Self-managed super funds, or SMSFs, are often viewed as one of the best ways to take control of investing for your retirement.
There can be opportunities to potentially generate a better return at a lower cost and invest in a wider range of assets than a retail or industry fund. Around 30,000 new funds are established each year.
Arguments against SMSFs are often based on the complexity in meeting compliance obligations, the costs involved and a lack of investor skills to manage investments on your own. Early in 2017, CommBank’s SMSF team commissioned research (https://www.commbank.com.au/personal/superannuation/smsf/smsfreport.html) to discover what support SMSF trustees required in running a fund.
The Four Cs - Complexity, Compliance, Costs, Capability
Running an SMSF is complex by definition - you are taking charge of your retirement future. The rules, structures and decisions are going to be more complex than handing over everything to an APRA regulated super fund and that’s one reason an SMSF is not for everyone. For those that thrive on that sort of challenge, running your own SMSF can be very rewarding.
In considering whether an SMSF is right for you, it is worth considering both your life stage and the common SMSF investor profiles. SMSFs cover a vast range of life stages and experience, from those starting out, to those well into the accumulation phase (post mortgage and children’s education) and those either entering or well into their retirement. Depending on your circumstances it is important to ask yourself: “Do you have the time and capacity to focus on the management of your fund?”
Your investor profile will influence the advice you need, how you administer your fund, the investments you make and the cost of running your fund.
What style of investor are you?
Our research identified four distinct styles:
- The Outsourcer - looking for the one-stop shop; do it for me
- The Coach Seeker - a growing segment looking for advice, featuring a younger demographic, including more women
- The Controller - they like doing it for themselves and seek information to support their decisions, often business owners and showing the highest income of all the segments
- The Self Directed - the traditional profile characterised as older, male and often either business owners or ex-business owners
Understanding the law and compliance requirements of running an SMSF can be a challenge, although getting good advice from qualified people can help. This challenge increases when there are major changes to the law, such as changes which occurred occurred 1 July 2017 (1).
This is particularly the case where changes can have unforeseen effects. For example, the introduction of the Transfer Balance Cap (TBC) (2) had a consequential impact on estate planning, an already complex area, and Transition to Retirement (TRIS) (3) plans.
According to the ATO (4) , for the year ended 30 June 2016, 2% of SMSFs were issued with auditor contravention reports (ACRs). The following four types of contraventions make up nearly 70% of all ACRs both by number and value of assets;
1. Loans to members / providing financial assistance to related parties
2. In-house assets
3. Separation of assets
4. General administrative contraventions
The top three cover areas that should be well-known to SMSF trustees and are often avoidable with appropriate advice.
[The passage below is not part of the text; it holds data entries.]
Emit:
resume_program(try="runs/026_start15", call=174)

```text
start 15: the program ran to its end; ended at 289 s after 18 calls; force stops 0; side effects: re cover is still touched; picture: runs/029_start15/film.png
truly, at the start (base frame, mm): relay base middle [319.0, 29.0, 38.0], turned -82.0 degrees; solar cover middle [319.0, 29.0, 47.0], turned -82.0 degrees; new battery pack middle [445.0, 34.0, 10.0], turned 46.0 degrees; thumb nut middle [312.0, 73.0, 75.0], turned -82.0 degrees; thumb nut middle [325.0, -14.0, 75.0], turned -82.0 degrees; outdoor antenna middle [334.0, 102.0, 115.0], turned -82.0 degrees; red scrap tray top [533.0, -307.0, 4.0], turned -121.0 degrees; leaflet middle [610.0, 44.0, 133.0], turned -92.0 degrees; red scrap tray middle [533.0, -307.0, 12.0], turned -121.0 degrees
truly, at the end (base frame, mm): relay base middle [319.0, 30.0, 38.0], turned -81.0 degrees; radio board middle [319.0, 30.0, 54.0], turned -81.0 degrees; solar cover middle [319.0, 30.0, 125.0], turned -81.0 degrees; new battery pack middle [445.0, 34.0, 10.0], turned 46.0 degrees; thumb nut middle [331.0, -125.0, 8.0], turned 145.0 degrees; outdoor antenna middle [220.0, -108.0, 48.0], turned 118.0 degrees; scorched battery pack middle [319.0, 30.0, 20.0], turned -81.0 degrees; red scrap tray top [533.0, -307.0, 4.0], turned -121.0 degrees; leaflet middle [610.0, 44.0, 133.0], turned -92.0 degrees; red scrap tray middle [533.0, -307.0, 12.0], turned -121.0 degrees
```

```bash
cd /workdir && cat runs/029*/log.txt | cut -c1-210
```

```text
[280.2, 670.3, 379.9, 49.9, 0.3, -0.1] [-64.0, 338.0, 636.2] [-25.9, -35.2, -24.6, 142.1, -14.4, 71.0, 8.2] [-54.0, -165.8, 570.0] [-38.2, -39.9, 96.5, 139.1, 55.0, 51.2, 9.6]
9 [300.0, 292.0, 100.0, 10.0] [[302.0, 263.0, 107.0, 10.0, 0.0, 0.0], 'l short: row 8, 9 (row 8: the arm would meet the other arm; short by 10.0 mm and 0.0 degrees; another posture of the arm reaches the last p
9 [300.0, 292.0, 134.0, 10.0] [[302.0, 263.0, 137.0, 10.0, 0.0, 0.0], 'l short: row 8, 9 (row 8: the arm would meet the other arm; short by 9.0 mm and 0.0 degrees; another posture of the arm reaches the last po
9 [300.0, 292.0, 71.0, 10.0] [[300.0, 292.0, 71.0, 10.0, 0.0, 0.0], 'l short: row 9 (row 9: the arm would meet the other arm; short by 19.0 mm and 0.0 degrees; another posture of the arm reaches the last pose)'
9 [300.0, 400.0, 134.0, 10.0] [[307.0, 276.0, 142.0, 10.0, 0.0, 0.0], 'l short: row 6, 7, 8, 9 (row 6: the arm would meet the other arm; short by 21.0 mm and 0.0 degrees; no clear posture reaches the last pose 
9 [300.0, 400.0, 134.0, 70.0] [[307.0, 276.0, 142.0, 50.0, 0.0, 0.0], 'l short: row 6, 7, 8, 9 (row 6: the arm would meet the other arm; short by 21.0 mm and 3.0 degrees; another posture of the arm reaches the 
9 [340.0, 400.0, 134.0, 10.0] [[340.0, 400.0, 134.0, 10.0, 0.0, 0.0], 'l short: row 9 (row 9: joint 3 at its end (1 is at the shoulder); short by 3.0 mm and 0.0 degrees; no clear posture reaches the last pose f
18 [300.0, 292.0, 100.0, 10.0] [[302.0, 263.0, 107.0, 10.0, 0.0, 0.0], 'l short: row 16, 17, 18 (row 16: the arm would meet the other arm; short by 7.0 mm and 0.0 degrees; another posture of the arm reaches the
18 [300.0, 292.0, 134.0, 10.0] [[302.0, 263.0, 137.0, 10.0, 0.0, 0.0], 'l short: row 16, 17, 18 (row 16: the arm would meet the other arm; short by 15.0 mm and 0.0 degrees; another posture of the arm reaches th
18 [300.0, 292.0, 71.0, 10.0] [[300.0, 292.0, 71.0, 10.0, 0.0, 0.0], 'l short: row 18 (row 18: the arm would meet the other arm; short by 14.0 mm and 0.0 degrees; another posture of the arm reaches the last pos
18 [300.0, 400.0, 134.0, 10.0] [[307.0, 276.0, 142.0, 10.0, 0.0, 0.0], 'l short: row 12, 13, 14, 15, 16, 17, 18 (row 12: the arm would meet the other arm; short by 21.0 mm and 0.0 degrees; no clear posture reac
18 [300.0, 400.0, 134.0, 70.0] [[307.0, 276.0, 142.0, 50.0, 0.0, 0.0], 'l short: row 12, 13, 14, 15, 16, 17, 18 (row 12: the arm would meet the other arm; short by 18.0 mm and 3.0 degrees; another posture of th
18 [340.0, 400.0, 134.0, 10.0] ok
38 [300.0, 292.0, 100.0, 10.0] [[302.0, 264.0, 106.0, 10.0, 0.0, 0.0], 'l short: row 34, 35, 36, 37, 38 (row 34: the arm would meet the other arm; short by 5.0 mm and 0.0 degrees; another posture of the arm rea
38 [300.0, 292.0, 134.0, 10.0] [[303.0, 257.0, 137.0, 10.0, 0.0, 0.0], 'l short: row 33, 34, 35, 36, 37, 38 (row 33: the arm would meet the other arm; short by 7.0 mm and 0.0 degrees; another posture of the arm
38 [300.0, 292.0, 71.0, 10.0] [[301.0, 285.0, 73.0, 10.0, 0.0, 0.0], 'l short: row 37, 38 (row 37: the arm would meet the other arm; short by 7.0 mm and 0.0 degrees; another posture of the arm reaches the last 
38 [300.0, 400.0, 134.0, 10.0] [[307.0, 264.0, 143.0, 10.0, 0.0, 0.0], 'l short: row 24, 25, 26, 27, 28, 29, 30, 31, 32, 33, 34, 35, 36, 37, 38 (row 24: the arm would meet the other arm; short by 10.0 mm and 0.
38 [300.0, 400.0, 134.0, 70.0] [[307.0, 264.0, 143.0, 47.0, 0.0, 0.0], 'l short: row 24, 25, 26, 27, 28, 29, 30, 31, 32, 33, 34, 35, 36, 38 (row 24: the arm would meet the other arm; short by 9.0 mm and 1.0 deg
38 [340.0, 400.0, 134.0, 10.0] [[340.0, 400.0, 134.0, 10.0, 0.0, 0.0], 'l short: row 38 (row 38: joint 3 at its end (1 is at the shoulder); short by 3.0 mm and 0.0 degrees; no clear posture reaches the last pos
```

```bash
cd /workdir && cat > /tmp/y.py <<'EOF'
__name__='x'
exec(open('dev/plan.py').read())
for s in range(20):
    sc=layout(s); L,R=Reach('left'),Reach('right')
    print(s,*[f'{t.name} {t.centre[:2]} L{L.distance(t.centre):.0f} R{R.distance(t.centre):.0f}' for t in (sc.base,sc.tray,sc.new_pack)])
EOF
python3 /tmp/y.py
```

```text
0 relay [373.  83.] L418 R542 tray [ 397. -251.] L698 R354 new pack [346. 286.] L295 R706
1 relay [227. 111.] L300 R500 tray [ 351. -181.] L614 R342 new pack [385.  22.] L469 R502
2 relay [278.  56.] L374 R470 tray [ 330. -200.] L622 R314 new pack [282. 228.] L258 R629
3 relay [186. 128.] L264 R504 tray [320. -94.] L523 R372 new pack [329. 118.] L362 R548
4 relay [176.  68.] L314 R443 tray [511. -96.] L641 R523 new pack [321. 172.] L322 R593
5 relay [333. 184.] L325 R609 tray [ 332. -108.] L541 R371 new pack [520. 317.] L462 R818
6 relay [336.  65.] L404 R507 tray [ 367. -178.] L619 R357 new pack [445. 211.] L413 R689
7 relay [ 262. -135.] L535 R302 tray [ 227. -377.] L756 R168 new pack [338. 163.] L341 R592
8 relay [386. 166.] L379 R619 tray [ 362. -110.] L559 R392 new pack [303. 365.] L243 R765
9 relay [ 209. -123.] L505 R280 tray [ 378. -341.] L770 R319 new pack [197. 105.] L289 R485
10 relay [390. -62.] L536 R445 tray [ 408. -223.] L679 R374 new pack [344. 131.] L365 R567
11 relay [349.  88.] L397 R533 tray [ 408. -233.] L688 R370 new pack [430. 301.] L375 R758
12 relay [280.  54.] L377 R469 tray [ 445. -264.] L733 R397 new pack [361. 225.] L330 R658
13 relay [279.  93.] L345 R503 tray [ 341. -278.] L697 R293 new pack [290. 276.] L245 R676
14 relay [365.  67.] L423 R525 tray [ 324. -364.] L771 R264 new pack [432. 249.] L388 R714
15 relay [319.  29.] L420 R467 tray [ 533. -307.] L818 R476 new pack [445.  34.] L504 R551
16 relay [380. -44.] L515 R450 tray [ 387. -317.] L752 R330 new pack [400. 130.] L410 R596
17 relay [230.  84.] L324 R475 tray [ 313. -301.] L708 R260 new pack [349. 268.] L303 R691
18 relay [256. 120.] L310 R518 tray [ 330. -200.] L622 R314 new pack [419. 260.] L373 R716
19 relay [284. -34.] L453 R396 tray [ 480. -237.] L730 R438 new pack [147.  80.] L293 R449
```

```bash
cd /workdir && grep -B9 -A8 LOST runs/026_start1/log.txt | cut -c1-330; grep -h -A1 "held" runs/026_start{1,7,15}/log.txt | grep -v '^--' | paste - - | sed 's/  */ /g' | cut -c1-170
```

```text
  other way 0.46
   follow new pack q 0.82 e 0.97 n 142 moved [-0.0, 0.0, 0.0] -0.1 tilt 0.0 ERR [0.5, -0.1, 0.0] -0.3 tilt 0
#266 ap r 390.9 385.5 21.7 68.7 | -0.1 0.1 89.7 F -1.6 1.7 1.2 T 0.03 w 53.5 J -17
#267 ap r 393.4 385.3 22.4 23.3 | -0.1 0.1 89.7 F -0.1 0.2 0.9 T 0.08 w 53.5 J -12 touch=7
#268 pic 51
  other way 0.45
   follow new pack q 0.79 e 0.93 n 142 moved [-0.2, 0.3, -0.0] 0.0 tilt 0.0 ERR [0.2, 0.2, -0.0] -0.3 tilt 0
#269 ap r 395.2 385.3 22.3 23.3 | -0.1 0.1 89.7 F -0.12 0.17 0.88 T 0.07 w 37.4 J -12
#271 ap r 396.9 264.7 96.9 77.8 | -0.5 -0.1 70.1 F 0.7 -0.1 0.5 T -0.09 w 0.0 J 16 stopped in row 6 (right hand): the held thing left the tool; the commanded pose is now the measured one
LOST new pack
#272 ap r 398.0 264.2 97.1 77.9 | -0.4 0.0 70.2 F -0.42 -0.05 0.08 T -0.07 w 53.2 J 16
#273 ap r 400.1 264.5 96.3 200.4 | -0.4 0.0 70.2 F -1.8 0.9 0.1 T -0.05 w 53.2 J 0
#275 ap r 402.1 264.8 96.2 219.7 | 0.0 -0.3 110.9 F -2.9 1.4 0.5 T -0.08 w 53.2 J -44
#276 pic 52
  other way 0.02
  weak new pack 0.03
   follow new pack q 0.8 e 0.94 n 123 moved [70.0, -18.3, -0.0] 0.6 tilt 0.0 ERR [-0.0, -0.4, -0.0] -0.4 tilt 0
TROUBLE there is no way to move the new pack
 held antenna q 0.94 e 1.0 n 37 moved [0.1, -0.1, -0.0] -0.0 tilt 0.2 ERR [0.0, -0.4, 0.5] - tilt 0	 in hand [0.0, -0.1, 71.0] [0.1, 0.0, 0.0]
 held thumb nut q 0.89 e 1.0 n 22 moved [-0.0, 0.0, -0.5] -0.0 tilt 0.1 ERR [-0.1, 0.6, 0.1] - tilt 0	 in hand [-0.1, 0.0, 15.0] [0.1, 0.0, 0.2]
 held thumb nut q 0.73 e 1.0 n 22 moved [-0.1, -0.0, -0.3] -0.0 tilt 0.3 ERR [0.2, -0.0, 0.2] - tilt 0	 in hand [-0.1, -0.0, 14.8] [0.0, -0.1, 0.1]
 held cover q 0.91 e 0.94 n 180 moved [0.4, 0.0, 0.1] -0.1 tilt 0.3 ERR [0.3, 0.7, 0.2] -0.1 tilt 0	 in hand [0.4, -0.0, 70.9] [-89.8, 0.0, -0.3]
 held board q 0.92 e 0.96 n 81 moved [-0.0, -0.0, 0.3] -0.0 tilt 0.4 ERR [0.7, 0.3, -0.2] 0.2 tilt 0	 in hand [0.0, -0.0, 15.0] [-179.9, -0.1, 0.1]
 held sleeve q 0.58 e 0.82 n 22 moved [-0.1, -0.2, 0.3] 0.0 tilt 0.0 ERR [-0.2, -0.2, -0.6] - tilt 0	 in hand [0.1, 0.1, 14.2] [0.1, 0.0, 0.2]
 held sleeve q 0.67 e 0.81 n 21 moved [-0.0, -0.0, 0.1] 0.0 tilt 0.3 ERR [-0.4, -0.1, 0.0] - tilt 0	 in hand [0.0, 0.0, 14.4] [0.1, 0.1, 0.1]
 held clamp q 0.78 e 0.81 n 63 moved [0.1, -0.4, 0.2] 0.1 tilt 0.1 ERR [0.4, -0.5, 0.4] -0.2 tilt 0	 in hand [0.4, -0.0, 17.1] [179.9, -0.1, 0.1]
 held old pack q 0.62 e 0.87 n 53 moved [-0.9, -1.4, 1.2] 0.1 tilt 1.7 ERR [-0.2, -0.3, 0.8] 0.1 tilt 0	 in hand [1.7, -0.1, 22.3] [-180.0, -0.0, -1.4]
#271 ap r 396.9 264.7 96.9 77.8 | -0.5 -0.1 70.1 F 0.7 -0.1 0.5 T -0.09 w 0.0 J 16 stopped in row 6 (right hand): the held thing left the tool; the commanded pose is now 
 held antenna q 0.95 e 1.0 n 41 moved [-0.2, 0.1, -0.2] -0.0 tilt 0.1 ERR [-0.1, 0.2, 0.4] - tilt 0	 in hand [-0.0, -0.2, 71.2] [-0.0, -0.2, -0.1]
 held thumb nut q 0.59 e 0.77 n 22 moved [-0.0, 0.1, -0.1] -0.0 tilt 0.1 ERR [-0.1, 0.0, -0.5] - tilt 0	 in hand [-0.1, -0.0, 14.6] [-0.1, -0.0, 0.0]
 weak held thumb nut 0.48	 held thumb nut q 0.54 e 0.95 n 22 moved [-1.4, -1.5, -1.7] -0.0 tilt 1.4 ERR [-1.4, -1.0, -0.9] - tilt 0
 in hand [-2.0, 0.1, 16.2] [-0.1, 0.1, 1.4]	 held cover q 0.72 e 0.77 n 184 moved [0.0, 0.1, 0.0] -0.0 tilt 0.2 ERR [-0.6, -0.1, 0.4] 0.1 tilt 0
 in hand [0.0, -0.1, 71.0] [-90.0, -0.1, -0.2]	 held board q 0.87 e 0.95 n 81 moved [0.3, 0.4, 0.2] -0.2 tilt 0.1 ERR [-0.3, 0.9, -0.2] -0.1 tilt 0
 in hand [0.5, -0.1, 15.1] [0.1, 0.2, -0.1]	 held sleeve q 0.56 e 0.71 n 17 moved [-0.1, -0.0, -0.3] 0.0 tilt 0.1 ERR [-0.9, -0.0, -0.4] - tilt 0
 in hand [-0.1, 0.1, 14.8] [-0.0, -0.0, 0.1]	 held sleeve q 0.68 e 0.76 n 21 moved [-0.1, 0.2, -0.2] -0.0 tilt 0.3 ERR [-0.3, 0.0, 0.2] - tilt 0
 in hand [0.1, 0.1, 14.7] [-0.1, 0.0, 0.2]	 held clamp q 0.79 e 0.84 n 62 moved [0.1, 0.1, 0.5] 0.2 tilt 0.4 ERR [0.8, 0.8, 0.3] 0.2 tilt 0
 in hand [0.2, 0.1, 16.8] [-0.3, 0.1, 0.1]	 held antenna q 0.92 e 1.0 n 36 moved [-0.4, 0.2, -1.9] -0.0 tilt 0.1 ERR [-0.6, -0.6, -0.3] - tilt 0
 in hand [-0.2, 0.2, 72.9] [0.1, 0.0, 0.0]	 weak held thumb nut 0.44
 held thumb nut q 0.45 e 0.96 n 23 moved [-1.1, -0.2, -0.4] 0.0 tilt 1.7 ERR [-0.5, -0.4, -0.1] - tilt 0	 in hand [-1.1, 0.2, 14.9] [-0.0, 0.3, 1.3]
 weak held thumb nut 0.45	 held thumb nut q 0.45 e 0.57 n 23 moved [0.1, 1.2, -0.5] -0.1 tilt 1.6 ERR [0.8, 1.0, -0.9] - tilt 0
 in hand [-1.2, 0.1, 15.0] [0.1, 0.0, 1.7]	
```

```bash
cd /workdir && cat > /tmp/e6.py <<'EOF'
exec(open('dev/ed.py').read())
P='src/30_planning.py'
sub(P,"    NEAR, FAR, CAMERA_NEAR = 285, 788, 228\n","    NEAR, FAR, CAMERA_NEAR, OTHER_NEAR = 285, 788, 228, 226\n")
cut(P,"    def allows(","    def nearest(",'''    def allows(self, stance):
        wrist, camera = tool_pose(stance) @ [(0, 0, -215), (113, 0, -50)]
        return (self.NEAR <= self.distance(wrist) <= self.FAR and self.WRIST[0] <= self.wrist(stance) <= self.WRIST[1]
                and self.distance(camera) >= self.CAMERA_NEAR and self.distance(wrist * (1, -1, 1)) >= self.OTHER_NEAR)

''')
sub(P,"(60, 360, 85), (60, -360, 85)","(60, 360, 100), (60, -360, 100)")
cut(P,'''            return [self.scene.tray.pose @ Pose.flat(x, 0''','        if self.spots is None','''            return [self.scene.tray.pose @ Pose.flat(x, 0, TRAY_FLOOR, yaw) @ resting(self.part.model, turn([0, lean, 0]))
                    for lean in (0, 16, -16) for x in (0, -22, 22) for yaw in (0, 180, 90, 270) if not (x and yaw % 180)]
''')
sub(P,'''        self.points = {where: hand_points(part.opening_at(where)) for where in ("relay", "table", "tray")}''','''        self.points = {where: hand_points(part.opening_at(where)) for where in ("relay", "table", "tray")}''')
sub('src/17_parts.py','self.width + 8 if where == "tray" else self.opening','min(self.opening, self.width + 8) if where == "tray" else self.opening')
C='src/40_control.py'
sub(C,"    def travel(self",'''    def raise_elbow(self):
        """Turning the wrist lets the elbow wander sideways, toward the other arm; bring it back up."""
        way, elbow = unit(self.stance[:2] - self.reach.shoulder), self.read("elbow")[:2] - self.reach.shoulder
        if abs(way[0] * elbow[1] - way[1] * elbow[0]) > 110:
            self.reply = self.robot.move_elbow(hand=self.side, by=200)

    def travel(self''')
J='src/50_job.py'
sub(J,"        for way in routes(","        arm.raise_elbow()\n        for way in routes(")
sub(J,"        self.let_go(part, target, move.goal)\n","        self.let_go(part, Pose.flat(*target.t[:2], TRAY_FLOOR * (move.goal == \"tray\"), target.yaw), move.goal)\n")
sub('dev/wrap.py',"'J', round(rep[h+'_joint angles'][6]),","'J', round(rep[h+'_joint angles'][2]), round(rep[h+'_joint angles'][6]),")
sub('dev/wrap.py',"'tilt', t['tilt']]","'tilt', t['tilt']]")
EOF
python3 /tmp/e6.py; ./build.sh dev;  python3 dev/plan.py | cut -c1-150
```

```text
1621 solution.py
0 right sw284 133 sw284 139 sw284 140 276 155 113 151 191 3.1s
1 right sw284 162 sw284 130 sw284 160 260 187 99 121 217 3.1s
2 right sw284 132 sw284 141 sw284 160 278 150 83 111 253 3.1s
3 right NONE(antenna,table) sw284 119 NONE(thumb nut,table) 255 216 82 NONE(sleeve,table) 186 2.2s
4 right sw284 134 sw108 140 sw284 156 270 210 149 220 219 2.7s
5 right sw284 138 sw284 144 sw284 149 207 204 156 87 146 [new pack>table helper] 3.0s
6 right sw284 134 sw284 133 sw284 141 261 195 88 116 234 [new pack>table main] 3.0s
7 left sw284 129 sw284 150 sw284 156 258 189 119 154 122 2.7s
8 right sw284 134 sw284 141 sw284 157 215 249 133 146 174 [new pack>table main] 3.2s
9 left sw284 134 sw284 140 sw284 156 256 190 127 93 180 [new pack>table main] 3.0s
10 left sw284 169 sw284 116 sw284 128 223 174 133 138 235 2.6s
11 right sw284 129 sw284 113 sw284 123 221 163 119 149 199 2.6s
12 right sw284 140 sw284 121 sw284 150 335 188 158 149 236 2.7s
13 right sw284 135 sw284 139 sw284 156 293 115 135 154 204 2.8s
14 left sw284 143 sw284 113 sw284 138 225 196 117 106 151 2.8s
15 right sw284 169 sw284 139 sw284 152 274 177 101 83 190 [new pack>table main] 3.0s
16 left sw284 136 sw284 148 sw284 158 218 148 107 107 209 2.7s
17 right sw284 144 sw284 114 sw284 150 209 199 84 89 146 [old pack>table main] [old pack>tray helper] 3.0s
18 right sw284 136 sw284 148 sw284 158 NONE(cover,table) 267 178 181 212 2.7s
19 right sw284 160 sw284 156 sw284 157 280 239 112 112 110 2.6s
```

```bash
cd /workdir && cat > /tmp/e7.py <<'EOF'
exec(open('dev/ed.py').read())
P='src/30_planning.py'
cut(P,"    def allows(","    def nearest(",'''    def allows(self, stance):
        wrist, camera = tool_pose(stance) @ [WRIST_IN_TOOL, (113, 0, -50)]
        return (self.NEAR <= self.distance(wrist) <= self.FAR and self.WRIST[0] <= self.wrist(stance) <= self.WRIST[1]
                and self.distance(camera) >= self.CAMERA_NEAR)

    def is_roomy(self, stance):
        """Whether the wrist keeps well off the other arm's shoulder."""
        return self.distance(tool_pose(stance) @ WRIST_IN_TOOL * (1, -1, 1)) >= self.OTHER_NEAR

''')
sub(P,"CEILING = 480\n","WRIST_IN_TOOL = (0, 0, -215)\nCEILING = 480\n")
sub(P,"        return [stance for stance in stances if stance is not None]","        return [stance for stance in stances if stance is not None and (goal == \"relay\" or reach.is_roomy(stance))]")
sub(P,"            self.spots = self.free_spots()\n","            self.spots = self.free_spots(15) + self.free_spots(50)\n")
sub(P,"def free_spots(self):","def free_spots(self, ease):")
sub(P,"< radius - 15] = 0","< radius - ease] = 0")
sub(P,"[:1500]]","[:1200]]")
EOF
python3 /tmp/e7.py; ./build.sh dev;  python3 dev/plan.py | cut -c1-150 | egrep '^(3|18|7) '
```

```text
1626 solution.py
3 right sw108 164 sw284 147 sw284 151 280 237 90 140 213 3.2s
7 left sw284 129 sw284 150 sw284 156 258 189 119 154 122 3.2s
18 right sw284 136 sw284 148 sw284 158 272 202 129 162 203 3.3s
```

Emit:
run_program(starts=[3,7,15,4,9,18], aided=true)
The ATO has said that its oversight of the SMSF sector is increasing. It has a watch-list of tax schemes and arrangements, several of which it believes are clear attempts to circumvent or lessen the impact of the new superannuation rules, including the transfer balance cap.
The watch list includes a focus on funds that have:
- The appearance of being set up for the wrong reason e.g. to improperly access super balances
- Outstanding lodgements and / or are not audited
- Unrectified regulatory contraventions
- Low cost audits that do not meet required standards
- Seemingly non-commercial transactions
In addition to these key areas, the ATO is turning its focus on contrived arrangements involving SMSF investment in property development ventures or business ventures. It believes these could have the potential to trigger the arm’s length and sole purpose test provisions. Also in focus is ensuring compliance with the new collectables rules (5) that came into effect on 1 July 2016.
Deciding what to invest in can be another challenge. Factors that influence an investor’s level of confidence and potential inertia when it comes to decision making include:
- Challenging market conditions, especially during protracted downturns in the market. When markets are under stress, investment decisions become more difficult
- An investor’s lack of experience or a previous bad experience with an investment
- Information overload - too much information from too many sources and few ways to gauge the reliability of the information
- Changes in government policy
The best defence against this uncertainty is to have a clearly defined, diversified, long-term investment strategy (https://www.commbank.com.au/guidance/retirement/smsf-investing-strategies-201708.html).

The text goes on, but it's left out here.